Inside the shop, the walkways and shelves are crowded with supposedly rare meteorites from throughout history, including the meteorite that was discovered in Nantan, China, in 1516, and the Muonionalusta meteor that fell in Sweden in 1906.

Hageyama has collected all of these meteors because they are from his place of origin. The 82-year-old man says he is actually half-alien, half-human, and his alien side hails from the Orion constellation (though, disappointingly, not from the Godzilla constellation).

However, according to this pamphlet he gave Seiji about himself….he was actually born in Sakaiminato City, in Tottori Prefecture, western Japan.

Obviously, Seiji just had to ask him a few questions, to get behind the enigmatic story of this half-alien, half-human shop owner.

Seiji: So…this pamphlet says you were born in Tottori.

Hageyama: “That’s right.”

Seiji: But your hometown is the Orion Constellation…?

Hageyama: “Yes.”

Seiji: Wow, a real life alien from Orion! I never would have thought there would be an alien in Yotsuya. Do you travel to space often?

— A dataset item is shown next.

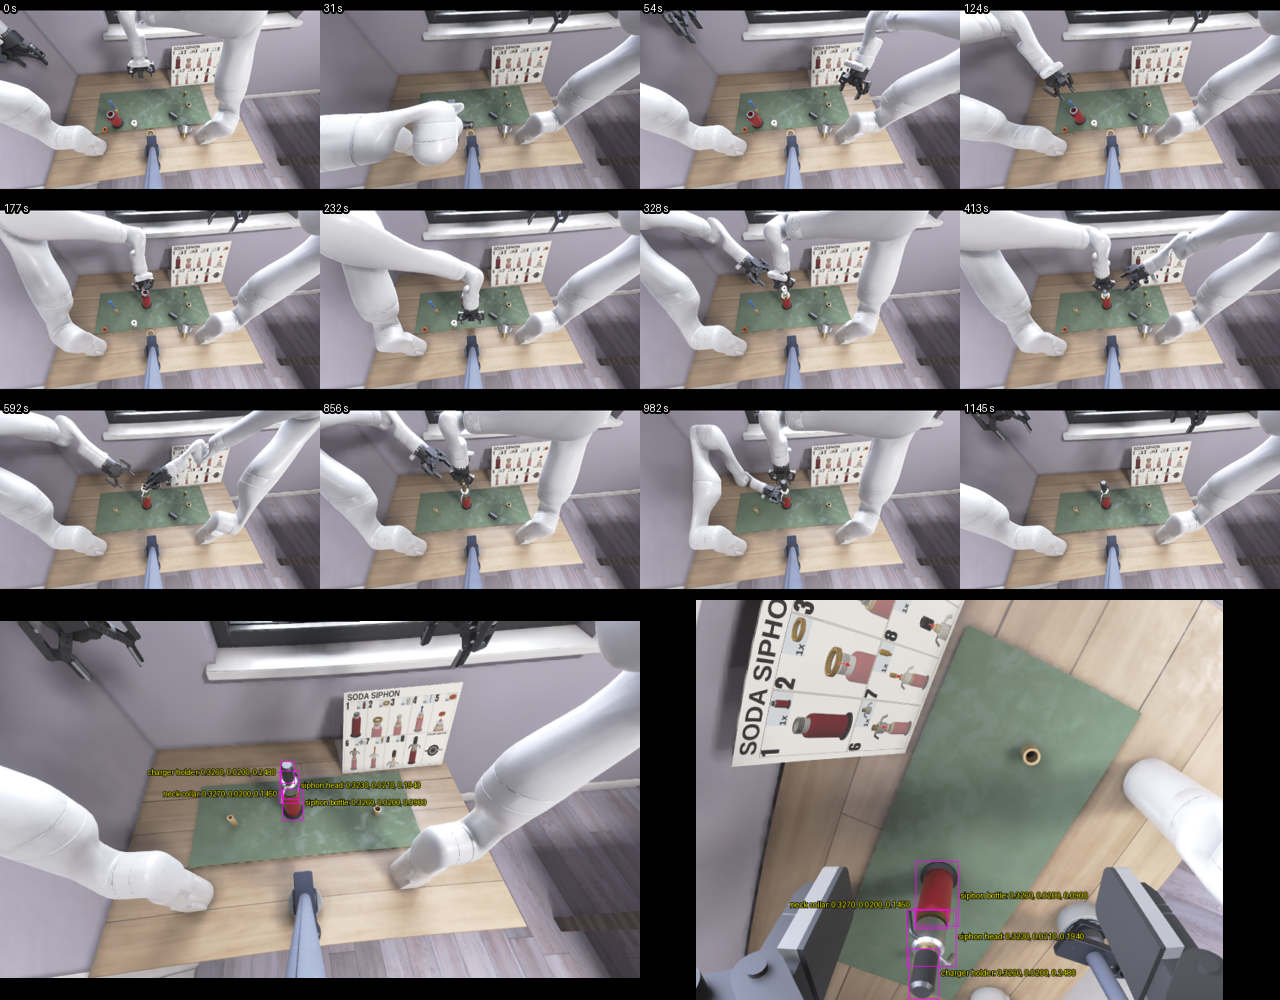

Hageyama: “I go all the time.”

Seiji: How do you get there?

Hageyama: “On a rocket I made myself.”

Seiji: You must be a genius! I heard that that’s where you get all of your meteors. Where do you keep your rocket? I’d love to ride it.

Hageyama: “Idiot! Do you really think I’d tell you my industry secrets? What preschool are you from?”

Seiji: Wow, you stretched that far back in time to dis me. As expected of an alien, your capabilities are on a whole other level Are there any other aliens on Earth?

Hageyama: “No, there are none. If there are, come find me!”

Seiji: So when NASA announced that aliens could have already visited Earth, they were talking about people like you. I really want to help you find your fellow aliens. Would you be able to tell if you met one?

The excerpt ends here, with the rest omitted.